– Джон звонил? Он приходил?
– Пока нет. – Бьянка погладила волосы Рины. – Он сказал, что это потребует времени.
– Я хочу поехать туда. Хочу сама посмотреть.
– А что он об этом сказал? – мягко спросила Бьянка.
– Что мне не следует. – Собственный голос показался ей слабым и тонким, как будто она долго болела. – Что меня все равно не пустят внутрь. Но…
– Потерпи, девочка. Я знаю, как это тяжело. Постарайся еще немного поспать. Я посижу с тобой.
– Я не хочу спать. Вдруг это ошибка?
– Мы подождем. Это все, что мы можем. Фрэн пошла в церковь поставить свечку и помолиться. Она пошла за меня, чтобы я могла остаться с тобой.
– Я не могу молиться. Я не могу вспомнить молитву.
– Дело не в словах, и ты прекрасно это знаешь.
Рина повернула голову и увидела, что ее мать держит в руках четки.
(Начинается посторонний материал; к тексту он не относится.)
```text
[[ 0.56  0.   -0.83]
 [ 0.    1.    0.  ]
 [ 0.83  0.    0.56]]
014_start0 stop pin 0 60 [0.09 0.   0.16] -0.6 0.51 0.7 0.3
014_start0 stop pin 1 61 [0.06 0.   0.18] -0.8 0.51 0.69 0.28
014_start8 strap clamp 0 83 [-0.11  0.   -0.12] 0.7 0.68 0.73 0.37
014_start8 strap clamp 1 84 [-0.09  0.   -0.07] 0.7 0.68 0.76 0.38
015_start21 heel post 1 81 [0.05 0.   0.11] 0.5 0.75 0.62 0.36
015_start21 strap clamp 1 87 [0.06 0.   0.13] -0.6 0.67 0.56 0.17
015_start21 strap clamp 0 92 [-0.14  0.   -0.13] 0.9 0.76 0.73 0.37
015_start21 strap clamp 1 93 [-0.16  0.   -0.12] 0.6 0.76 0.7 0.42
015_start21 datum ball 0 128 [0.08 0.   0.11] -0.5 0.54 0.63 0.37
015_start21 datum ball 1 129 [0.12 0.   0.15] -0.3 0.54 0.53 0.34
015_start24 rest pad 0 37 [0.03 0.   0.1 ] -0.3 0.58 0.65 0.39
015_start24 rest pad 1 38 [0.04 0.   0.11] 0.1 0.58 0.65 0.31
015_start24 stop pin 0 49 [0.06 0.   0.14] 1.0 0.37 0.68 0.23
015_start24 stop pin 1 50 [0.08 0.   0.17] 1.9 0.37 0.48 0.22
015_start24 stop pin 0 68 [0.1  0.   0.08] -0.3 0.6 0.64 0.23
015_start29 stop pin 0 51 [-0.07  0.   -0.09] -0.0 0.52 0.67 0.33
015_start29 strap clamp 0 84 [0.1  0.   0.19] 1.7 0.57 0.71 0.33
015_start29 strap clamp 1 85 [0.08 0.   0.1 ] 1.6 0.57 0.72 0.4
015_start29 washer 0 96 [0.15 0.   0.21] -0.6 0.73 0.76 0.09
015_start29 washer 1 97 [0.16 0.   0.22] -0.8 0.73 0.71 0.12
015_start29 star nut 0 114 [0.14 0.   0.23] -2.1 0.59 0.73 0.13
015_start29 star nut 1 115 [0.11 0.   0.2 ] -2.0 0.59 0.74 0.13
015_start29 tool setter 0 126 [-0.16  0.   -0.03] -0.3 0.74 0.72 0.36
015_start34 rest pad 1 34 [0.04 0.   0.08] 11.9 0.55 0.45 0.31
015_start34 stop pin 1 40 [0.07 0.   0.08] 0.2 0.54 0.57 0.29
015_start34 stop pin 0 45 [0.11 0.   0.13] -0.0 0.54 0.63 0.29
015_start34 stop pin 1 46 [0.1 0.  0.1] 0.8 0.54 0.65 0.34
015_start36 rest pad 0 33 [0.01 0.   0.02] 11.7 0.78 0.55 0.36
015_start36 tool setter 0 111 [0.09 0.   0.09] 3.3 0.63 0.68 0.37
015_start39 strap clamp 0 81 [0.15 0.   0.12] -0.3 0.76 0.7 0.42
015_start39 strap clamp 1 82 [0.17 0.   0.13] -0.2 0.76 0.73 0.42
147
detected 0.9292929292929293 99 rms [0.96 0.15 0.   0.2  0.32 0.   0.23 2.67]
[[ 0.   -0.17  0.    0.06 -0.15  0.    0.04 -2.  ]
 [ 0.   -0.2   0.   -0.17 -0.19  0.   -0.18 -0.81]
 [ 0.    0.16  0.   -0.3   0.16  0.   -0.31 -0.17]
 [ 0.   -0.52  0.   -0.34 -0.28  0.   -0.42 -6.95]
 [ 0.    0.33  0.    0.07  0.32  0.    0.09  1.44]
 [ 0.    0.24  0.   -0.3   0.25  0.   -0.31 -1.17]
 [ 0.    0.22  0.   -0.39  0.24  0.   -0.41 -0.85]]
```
– Ты всегда находишь нужные слова.
– Если тебе нужны слова, можешь повторять за мной. Мы начнем молиться.
Бьянка вложила четки с распятием в руку Рины. Набрав в легкие побольше воздуха, Рина перекрестила себя распятием и нащупала первую бусину четок.
– Верую в Господа Бога Всемогущего, Создателя неба и земли.
Они перебрали все четки, тихий ласковый мамин голос переплетался с ее голосом. Но она не могла молиться за душу Джоша, ей не хватало смирения принять божью волю. Она молилась, чтобы это была ошибка. Она молилась, чтобы бог сделал так, чтобы она очнулась и обнаружила, что все это было ужасным сном.
Подойдя к двери ее спальни, Гиб увидел, что голова его дочери лежит на коленях у его жены. Бьянка все еще держала четки, но теперь она тихонько напевала колыбельную, которую пела всем своим детям, когда они подолгу не могли заснуть ночью.
Они встретились глазами, и Гиб понял, что она прочла в его глазах правду: ее прекрасное лицо омрачилось горем.
– Джон здесь. – Его сердце сжалось от боли, когда Рина повернула голову и взглянула на отца с отчаянной надеждой. – Хочешь, я попрошу его подняться сюда, детка?
Губы Рины задрожали.
– Это правда?
Гиб ничего не сказал, лишь подошел к ней и прижался губами к ее лбу.
– Я спущусь. Я сейчас спущусь.
Джон Мингер ждал в гостиной с Сандером и Фрэн. Если на лице отца Рина увидела печаль, то на мрачном лице Джона читалось сочувствие. Она сказала себе, что выдержит, она должна выдержать, потому что ничего другого не оставалось.
– Как? – спросила она хрипло и тут же покачала головой, не давая ему ответить. – Спасибо вам. Спасибо, что все это сделали, что пришли поговорить со мной. Я…
– Ш-ш-ш… – Он подошел и взял ее за руки. – Давай сядем.
– Я сварила кофе. – Фрэн занялась кофейником. – Рина, я принесла тебе пепси. Знаю, ты не любишь кофе, поэтому… – Она замолчала и беспомощно развела руками. – Я не знала, что еще сделать.
– Ты все сделала правильно. – Бьянка подвела Рину к креслу. – Прошу вас, садитесь, Джон. Рина должна услышать все, что вы можете ей сказать.
Он сел, потер нос.
– Я говорил с офицером страховой компании, с инспектором, кое с кем из пожарных и с полицией. Все считают, что пожар начался случайно. Вызван непогашенной сигаретой.
– Но Джон не курил. Вы им передали, что я говорила? Он не курил.
– Я все это с ними обсудил, Рина. Бывает, что люди, непривычные к курению, изредка балуются сигареткой. Может, кто-то оставил пачку в квартире.
– Но он никогда не курил. Я… я никогда не видела, чтобы он курил.
– Он был один в квартире, никаких следов взлома или вторжения. Он был… Судя по всему, он сидел или лежал в постели, возможно, читал или писал. И уронил сигарету на матрац. Точка возгорания и распространения огня совершенно очевидна и бесспорна. Началось с того, что матрац затлел, потом занялись простыни. Должно быть, он проснулся в дыму, не разобрал спросонья, что к чему. Он упал, милая. Упал или скатился с постели, увлекая за собой простыни. Это сработало как фитиль. Патологоанатом будет делать анализы, а пожарный инспектор проведет повторный осмотр в качестве профессиональной любезности, но на данный момент нет причин подозревать что-либо иное, кроме трагического несчастного случая.